短時間勤務制度の法定を上回る措置導入企業は71.3%
これも先の「育児休業期間、求められている長さは1-2年が最多」で解説したが、育児休業が長期化することで、仕事の感が鈍ったり、職場の変化に対応できなくなったり、手取りが減る(サポートはあるとはいえ)ことを懸念する声も(特に育児世帯側から)ある。そこで休業では無く、通常よりも短い時間での勤務を認める「短時間勤務」の適用を望む声も少なくない。法的には「3歳に満たない子供を養育する労働者には、希望があれば利用できる短時間勤務制度を設けねばならない」とあるが、それを超える制度を導入している企業は71.3%に達していた。
↑ 短時間勤務制度について、法定を上回る措置を行っているか
具体的には3歳を超えても時短を申請できるとする企業がほとんどで、96.8%を占めている。調査対象母集団企業全体比でも69%と7割近い。
↑ 短時間勤務制度に関して法定を上回る措置の具体的内容(複数回答、措置実施企業限定)
その他にはフレキシブルな設定を可能とするものが39.9%と4割近く。「その他」11.7%には「勤務時間の繰り上げ・繰り下げ」や「2時間短縮までは本給の100%を支給」などがあったとのこと。

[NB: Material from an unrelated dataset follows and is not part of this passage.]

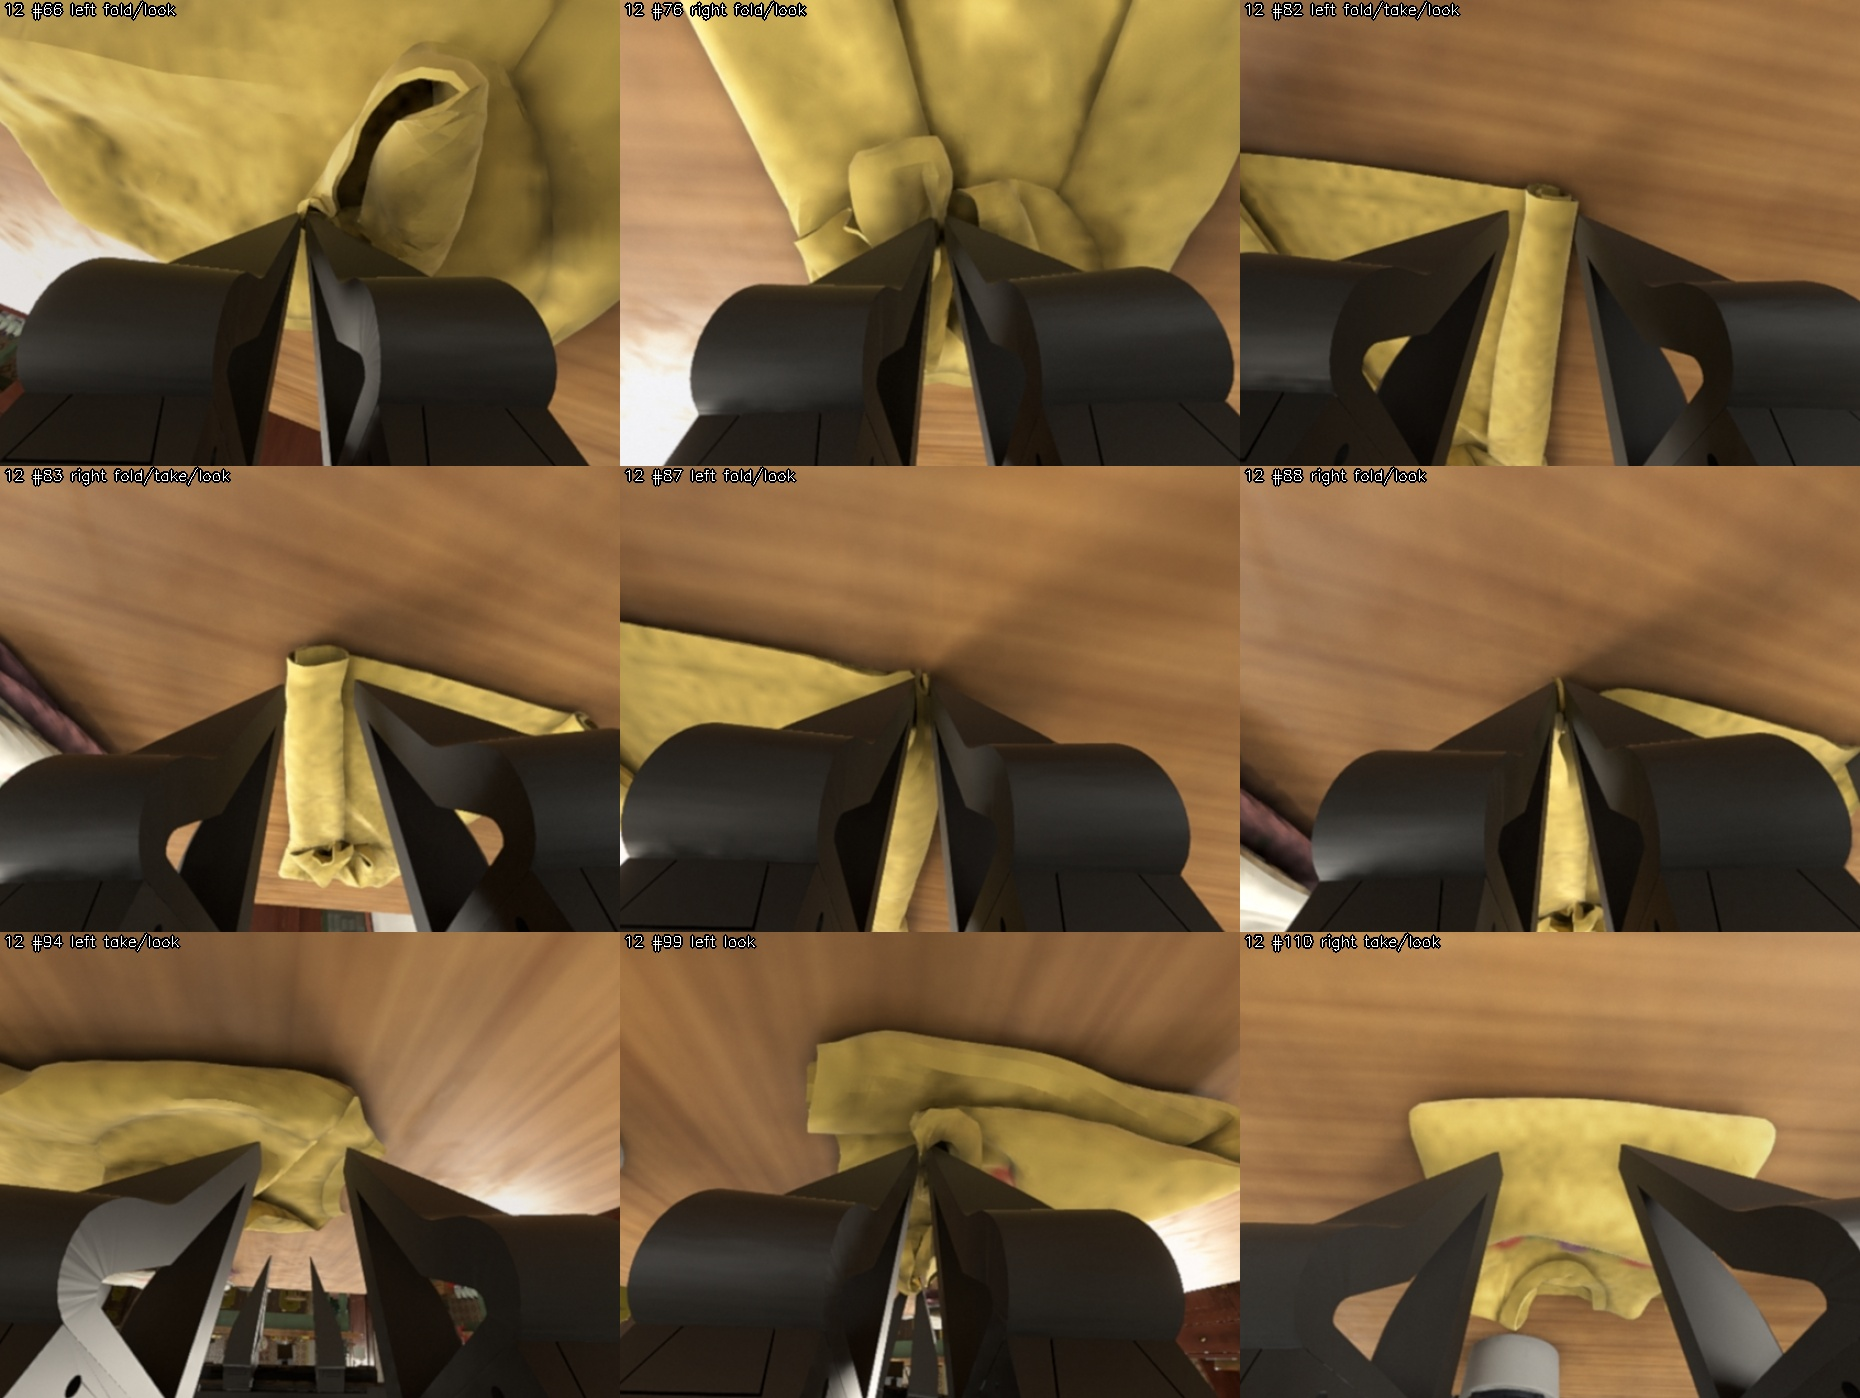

いずれにせよ、時短が必要となる状況に応じて、配慮した措置が行われているようである。
今件調査結果で注意しなければならないのは、回答企業のほとんどがいわゆる大企業の類で(中小企業基本法第2条の定義では、資本金額が3億円以下、あるいは従業員数が300人以下(製造業等)の企業を中小企業と呼んでいる)、従業員全体数では2/3、企業数では99%以上を占める中小企業の意見があまり反映されていない点にある。企業への負担を考えれば、育児休業や短時間勤務制度は、中小企業の実態の方が知りたい情報ではあるのだが、今回の調査では大企業の状況がメインとなっているのが実情。
今後他の調査などで中小企業の導入実態を知れるような結果があれば、逐次紹介していくことにしよう。